Players give Dickens a twist

Ebenezer Scrooge,
performed by Eric Hayes, listens as witnesses testify in the Court of Judge Stanchfield Pearson
(background) in a Black Swamp Players production of ‘The Trial of Ebenezer Scrooge’. (Photos: Enoch
Wu/Sentinel-Tribune)

Apparently Charles Dickens had it all wrong.
After a night of ghostly visitations, haunting if you will, Ebenezer Scrooge did have "further
intercourse with Spirits."
As "The Trial of Ebenezer Scrooge" would have it, just a year later, on "of all the good
days in the year, on Christmas Eve," Scrooge pulled Jacob Marley "and his hooligan
friends" into court complaining of all manner of threats, stalking and physical and mental
distress.
The Black Swamp Players are staging "The Trial of Ebenezer Scrooge," directed by Leroy Morgan,
Friday and Saturday at 8 p.m. and continuing Dec. 16 and 17 at 8 p.m. and Dec. 18 at 2 p.m. at First
United Methodist Church in BG. Tickets are $10 and $8 for seniors and students available at Grounds for
Thought, 174 S. Main St., Bowing Green.
The play by Mark Brown is a clever twist on the beloved Christmas tale, which has endured more than its
share of twisting.

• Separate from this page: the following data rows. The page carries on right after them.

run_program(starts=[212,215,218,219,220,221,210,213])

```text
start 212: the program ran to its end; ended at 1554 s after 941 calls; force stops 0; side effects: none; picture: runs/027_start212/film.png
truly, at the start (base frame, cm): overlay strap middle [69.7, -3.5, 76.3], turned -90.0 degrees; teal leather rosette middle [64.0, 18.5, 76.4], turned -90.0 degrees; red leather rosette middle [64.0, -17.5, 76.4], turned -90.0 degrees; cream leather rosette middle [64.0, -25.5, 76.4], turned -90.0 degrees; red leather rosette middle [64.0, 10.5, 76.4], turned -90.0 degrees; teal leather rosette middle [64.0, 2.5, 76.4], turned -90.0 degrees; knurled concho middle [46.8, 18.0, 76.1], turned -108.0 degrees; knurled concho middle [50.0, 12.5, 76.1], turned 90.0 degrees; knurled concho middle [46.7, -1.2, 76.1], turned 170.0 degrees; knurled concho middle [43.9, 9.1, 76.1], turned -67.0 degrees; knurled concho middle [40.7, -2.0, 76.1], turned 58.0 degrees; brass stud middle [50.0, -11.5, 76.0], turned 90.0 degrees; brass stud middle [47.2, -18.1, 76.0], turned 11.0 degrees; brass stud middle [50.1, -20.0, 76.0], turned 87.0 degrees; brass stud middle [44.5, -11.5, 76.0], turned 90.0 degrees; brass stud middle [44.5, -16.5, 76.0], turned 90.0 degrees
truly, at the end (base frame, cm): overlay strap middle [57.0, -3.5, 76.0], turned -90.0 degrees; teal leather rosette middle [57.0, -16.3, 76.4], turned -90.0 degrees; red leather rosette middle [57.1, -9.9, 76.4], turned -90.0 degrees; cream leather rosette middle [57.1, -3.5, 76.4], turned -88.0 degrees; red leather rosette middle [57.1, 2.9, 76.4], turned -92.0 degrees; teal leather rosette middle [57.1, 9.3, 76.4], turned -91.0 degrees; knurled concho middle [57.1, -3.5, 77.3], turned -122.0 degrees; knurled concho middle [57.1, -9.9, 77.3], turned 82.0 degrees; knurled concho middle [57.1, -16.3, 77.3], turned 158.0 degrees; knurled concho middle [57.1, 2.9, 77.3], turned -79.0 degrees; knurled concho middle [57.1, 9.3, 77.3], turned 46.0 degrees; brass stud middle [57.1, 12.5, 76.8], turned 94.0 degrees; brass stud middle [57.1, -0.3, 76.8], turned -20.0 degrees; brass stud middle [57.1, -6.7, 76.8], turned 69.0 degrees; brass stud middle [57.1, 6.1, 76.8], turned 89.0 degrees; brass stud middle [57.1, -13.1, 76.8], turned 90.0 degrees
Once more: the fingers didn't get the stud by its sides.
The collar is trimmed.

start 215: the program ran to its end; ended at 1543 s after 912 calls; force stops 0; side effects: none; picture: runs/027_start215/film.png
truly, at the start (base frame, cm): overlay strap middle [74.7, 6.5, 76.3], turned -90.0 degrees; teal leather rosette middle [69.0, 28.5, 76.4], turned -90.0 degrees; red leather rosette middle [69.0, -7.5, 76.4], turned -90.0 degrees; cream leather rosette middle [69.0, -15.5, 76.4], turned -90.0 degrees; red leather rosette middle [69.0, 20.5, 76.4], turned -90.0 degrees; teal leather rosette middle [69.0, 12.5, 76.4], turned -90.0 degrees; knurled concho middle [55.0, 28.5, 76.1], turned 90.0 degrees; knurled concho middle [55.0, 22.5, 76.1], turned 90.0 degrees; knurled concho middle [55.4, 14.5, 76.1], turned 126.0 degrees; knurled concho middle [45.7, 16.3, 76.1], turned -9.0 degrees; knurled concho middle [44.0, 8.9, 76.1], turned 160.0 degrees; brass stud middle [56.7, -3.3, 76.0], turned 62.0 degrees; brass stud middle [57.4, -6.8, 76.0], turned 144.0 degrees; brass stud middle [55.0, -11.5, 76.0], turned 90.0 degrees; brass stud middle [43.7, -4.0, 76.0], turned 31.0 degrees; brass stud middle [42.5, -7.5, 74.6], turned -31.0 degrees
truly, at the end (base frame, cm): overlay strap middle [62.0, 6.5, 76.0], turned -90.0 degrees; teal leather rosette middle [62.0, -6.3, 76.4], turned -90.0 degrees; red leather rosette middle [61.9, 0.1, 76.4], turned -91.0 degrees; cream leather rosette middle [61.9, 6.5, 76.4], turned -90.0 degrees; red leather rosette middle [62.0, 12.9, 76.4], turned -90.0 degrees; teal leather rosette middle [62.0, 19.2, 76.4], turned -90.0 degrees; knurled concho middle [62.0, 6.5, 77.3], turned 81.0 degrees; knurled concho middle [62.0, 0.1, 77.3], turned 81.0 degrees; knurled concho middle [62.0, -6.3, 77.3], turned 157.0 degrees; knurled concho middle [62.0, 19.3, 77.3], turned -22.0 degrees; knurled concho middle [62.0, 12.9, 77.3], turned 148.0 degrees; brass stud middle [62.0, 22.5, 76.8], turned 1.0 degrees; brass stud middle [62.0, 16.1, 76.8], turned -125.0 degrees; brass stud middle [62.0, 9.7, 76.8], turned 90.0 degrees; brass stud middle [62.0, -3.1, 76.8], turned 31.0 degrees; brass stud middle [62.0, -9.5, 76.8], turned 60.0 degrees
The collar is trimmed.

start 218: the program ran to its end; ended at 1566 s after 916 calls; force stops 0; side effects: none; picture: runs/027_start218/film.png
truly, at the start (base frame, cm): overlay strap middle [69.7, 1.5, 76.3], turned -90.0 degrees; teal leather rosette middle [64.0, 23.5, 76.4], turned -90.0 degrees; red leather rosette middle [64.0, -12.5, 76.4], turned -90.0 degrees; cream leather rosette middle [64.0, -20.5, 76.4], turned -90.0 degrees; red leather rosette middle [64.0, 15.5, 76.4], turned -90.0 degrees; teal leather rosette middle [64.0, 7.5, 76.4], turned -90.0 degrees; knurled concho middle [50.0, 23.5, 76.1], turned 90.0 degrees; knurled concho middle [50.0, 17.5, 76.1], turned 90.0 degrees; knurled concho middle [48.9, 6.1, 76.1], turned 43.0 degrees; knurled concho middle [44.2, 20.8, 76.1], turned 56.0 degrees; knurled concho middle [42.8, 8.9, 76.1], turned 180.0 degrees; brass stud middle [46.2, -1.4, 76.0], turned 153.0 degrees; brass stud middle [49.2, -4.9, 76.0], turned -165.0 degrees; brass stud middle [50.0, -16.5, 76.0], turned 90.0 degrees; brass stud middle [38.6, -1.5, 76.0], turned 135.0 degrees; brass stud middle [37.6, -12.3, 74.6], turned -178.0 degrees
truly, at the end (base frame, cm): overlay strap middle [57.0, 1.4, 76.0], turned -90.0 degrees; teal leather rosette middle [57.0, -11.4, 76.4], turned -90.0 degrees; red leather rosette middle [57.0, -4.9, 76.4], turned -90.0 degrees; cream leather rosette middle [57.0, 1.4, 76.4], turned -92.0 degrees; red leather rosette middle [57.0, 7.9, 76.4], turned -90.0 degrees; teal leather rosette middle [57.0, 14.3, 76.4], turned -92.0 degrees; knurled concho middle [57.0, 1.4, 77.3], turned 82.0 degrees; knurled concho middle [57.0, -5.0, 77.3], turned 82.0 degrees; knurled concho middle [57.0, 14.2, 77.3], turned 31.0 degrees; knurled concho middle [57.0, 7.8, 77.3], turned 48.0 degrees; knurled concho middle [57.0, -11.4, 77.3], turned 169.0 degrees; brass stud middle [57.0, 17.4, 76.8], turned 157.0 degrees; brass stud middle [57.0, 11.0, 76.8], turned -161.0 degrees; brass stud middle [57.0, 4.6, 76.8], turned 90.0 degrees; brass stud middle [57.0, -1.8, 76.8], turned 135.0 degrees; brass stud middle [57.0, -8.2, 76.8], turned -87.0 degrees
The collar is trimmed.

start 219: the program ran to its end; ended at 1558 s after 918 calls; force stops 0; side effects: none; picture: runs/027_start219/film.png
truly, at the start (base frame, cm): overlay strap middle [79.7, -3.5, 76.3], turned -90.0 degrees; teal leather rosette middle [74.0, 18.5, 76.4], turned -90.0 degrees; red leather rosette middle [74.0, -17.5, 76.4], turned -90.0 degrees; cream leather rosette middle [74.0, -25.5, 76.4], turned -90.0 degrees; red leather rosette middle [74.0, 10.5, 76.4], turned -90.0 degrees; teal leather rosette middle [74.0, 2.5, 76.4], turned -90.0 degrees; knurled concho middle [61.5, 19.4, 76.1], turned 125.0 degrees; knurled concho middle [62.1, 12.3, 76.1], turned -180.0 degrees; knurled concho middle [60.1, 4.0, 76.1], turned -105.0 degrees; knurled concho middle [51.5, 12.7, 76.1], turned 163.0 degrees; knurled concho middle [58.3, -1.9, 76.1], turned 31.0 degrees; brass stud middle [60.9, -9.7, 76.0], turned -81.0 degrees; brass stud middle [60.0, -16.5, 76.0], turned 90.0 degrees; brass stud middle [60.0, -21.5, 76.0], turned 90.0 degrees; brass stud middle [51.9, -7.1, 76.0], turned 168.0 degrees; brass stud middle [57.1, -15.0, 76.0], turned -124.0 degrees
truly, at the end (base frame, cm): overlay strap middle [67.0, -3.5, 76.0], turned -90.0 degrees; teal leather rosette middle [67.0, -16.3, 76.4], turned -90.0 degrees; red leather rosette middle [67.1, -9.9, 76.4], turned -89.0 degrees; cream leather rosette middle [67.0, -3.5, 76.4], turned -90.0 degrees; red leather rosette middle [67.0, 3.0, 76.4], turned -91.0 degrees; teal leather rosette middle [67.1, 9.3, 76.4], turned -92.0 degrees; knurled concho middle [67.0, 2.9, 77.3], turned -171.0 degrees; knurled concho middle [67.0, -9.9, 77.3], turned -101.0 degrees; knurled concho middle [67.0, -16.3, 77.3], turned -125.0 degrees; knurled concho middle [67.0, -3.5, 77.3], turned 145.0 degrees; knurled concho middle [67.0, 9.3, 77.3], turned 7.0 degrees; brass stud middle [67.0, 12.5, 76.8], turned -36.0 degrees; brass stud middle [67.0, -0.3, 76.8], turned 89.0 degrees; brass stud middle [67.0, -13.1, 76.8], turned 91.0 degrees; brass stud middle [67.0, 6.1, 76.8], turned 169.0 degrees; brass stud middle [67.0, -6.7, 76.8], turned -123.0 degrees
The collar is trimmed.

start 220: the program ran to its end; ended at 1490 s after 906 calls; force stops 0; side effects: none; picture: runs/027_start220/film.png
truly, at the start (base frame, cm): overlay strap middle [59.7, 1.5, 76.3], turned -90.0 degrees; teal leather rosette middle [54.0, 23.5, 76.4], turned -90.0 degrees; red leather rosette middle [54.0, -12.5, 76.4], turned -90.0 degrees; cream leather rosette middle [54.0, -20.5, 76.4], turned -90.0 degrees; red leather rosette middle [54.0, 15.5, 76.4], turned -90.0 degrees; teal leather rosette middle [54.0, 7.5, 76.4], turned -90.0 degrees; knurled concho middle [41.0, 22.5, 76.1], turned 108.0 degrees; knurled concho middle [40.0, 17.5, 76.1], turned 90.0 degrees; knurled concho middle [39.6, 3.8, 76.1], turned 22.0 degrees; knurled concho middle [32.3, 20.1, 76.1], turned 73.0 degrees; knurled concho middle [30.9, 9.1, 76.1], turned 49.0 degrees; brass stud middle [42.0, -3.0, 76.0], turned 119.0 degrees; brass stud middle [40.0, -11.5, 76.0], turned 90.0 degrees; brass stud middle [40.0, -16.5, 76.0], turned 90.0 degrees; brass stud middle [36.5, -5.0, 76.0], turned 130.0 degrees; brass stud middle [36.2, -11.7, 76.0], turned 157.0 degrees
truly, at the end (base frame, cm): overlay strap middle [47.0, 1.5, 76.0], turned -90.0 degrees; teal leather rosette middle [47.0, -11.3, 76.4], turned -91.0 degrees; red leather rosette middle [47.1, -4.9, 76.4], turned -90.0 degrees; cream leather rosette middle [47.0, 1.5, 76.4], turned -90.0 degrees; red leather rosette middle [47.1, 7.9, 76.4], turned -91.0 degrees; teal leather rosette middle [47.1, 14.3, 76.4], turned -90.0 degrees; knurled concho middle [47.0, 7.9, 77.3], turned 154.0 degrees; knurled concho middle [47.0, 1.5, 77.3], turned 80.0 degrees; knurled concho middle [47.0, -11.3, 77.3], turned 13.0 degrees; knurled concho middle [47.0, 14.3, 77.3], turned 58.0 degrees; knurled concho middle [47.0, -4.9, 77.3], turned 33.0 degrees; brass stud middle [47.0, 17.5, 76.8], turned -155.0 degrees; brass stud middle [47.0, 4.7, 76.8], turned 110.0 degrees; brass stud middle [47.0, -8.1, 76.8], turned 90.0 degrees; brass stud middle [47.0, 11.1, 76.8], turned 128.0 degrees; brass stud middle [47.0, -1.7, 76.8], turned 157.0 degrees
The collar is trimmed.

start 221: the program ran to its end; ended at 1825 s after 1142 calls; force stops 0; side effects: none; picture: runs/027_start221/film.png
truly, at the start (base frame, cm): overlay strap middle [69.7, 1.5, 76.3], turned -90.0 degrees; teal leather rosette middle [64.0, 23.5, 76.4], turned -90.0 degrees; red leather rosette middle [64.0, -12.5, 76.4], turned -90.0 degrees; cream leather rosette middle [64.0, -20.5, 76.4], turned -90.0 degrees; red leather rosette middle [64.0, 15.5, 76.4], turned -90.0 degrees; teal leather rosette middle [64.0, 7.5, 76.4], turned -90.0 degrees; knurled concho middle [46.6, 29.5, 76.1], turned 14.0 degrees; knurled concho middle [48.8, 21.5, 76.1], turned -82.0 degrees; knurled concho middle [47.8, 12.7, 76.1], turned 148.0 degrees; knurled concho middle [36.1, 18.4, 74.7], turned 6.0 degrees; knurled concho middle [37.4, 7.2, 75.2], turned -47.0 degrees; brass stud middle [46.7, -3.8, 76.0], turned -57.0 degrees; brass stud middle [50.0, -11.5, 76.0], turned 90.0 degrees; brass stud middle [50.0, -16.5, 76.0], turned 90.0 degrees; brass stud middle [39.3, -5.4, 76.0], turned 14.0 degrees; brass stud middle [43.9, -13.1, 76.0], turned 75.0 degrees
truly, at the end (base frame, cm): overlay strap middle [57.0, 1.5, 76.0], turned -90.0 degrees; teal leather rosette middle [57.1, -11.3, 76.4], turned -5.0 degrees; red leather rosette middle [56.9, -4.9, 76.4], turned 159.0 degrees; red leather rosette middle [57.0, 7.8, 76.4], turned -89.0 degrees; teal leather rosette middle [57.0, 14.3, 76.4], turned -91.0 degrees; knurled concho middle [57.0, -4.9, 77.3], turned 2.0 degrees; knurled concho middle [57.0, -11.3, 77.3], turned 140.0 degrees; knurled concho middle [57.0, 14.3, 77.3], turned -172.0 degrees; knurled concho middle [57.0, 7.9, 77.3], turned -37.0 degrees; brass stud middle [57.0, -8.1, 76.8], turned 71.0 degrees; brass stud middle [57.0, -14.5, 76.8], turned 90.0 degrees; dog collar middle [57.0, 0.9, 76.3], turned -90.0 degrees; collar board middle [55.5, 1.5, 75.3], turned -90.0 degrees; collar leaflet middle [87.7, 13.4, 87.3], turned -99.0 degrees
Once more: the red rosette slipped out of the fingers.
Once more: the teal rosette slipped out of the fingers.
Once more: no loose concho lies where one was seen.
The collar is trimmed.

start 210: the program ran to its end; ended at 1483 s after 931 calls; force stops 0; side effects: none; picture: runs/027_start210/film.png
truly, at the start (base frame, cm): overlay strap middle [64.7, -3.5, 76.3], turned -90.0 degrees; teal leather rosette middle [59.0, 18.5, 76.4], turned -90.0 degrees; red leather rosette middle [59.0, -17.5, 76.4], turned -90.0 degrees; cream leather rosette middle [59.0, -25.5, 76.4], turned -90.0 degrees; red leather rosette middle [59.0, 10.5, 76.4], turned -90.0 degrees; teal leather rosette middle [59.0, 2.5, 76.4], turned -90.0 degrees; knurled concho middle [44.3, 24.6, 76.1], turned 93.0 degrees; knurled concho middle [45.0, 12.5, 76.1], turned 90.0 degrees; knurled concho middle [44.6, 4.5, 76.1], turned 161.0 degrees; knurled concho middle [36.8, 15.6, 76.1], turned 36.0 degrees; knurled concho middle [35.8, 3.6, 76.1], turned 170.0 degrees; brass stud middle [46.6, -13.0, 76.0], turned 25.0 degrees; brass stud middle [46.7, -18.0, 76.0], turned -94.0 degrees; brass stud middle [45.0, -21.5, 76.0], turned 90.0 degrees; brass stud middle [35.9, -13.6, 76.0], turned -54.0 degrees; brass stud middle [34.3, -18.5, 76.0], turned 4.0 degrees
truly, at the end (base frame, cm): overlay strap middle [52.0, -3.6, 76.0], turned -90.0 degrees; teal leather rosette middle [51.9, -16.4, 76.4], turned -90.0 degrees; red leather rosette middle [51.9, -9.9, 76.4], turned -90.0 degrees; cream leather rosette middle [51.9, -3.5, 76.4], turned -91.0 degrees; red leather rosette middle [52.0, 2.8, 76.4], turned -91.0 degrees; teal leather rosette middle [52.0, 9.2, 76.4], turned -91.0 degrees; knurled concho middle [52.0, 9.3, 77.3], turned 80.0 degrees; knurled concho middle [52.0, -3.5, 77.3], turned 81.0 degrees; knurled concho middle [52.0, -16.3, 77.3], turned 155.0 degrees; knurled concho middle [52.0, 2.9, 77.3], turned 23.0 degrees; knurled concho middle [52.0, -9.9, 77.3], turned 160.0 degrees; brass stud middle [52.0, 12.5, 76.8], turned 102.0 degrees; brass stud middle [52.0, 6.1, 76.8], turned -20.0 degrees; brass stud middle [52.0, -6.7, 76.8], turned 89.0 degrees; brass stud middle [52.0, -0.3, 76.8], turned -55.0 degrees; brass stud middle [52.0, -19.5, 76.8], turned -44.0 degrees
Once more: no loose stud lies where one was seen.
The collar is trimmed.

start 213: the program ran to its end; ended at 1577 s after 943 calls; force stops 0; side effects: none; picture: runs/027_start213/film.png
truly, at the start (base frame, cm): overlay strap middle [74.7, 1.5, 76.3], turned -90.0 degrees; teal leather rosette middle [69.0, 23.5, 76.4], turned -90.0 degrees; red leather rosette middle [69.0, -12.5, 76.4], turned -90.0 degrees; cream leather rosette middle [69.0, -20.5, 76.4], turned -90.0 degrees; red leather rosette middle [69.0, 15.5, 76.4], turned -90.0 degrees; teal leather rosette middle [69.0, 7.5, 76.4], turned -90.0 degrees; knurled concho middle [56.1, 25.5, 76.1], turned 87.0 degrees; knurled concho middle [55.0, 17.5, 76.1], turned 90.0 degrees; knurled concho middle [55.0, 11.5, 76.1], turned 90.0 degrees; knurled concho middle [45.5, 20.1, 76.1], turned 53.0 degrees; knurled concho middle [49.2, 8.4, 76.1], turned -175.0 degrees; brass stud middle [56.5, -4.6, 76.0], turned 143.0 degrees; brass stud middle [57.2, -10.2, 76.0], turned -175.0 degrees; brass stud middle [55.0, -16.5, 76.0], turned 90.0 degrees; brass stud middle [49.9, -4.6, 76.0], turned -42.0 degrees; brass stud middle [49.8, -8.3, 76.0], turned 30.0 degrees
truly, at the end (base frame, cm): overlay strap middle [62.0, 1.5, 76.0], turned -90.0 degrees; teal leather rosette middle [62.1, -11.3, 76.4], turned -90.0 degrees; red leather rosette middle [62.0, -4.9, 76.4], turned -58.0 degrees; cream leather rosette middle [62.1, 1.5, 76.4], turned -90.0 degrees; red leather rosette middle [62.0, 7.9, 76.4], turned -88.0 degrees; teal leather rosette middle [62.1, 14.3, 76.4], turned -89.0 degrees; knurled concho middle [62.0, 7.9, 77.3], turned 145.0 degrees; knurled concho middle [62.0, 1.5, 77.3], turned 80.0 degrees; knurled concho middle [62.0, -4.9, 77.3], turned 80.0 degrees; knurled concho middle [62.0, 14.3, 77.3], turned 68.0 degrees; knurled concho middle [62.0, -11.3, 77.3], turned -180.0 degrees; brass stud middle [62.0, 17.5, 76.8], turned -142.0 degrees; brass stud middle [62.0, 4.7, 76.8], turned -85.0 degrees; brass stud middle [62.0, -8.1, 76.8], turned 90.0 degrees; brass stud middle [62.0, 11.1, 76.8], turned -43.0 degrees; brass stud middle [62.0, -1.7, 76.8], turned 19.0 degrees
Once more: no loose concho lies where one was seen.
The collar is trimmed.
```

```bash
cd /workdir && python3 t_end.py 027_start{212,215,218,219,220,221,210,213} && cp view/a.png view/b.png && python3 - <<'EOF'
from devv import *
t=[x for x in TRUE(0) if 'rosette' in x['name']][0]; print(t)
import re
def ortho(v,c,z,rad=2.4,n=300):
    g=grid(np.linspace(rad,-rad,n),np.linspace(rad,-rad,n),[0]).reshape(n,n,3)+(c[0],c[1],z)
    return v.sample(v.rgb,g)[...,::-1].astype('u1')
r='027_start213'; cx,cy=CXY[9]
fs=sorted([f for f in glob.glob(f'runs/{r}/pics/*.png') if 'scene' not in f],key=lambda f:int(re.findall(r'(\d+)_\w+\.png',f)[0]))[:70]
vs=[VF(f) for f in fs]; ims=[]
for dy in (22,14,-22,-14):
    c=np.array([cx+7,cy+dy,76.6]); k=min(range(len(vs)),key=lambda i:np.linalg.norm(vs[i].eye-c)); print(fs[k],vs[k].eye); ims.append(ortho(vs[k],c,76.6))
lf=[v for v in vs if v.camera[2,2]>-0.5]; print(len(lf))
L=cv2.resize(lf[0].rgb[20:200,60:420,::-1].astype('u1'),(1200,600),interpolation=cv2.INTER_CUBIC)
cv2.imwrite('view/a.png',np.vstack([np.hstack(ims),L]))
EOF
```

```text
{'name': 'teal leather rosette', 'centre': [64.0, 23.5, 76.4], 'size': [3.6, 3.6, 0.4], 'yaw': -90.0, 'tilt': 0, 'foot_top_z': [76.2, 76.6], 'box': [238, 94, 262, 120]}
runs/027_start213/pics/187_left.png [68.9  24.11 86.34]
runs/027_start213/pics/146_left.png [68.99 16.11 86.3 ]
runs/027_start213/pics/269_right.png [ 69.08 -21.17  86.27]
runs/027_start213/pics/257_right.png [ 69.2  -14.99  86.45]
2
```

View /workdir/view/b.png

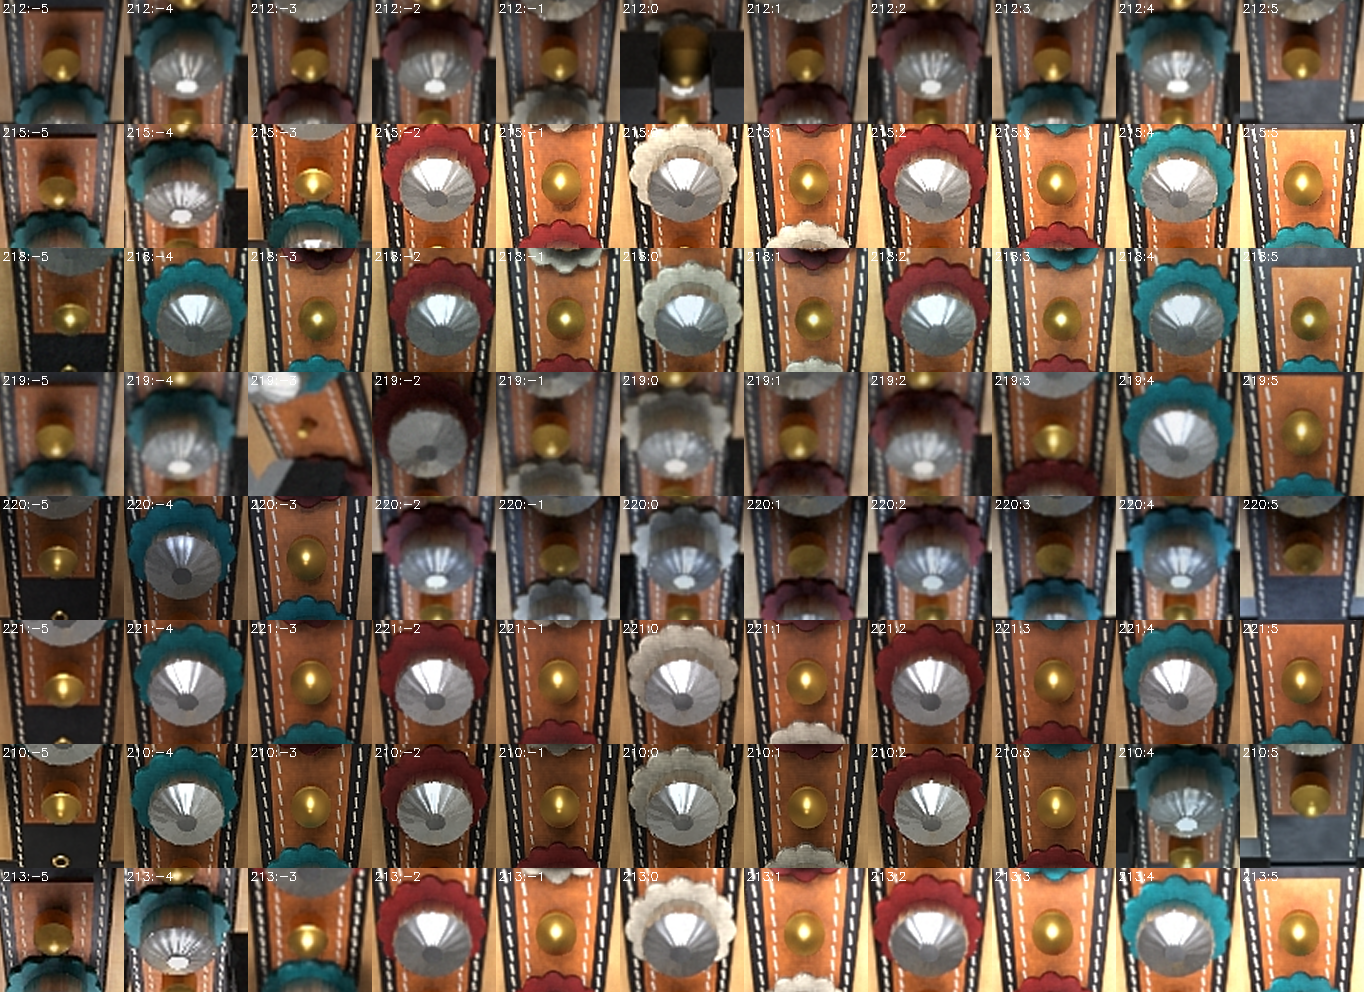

The play shows the action and lessons from a different angle, all the while using
many of Dickens’ choicest turns of phrase, often given new purpose and voiced by different characters.

Ebenezer Scrooge
questions defendant Jacob Marley, performed by Chris Schermerhorn, of whom is being sued by Scrooge in
the Court of Judge Stanchfield Pearson.
Lawyer Solomon Rothschild (right), performed by Stephen Becker,
questions witness Sara Wainwright, performed by Karrie Bergman, as she makes a statement against
Ebenezer Scrooge.
Lawyer Solomon Rothschild, right, questions witness Bob Cratchit, performed by Chris
Schermerhorn.

That’s evident even before the title character even steps on stage, as the presiding judge the stern
Stanchfield Pearson, played by director Morgan, enters and pulls down the seasonal greenery festooned
about the courtroom by the bailiff (Connor Long). The parallels between the bright, high-spirited
bailiff and the flinty, ill-humored judge and Scrooge and his clerk Bob Cratchit are evident from the
start.
The play’s title is somewhat misleading. It’s not Scrooge, played with stony demeanor by Eric Hayes, who
is on trial, rather the various characters who populated his long night of redemption.
Defending them is the flamboyant and obsequious barrister Solomon Rothschild (Stephen Becker). That
Rothschild is Jewish is referred to several times, but seems quite arbitrary. There are among us some
who are a shade particular about "A Christmas Carol" and there are elements that grate, but
it’s better to set such quibbles aside.
As the trial progresses we’re introduced to various familiar characters, Bob Cratchit (Chris
Schermerhorn) and his wife played by Kate Frishman, the nephew Fred (Nate Miller), the person soliciting
donations for charity (Karrie Bergman), Scrooge’s sister Fan (Skylar Frishman), Scrooge’s beau Belle
(Maggie Long) and the old charwoman (Bergman).
Then there’s the spirits of Christmas Past played with a mischievous glee by Alyssa Pike and the shrouded
Ghost of Christmas Yet to Come, again Miller, who needs his own translator of his groans and grunts.
Hali Malecki plays the translator as full of spunk.
The Ghost of Christmas Present is too busy making his rounds to appear at the trial. He is represented
only by a recording of a tuba playing the opening phrase of "Good King Wenceslas" – I’ll leave
it to my readers to figure out the humor in that selection.
Most of the comedy is not that subtle. Bergman is a hoot as the charwoman who stripped the nightshirt
from Scrooge’s corpse. There’s a long discussion of the word "pilfer," which she think has
bawdy implications.
There are touches of pathos notably in the scene in which Belle and Scrooge argue about their parting.
Scrooge is not as hard-hearted as he is portrayed.
There are other hints of that as Scrooge questions the witnesses. In the end, the audience may realize
that Dickens has it right all along.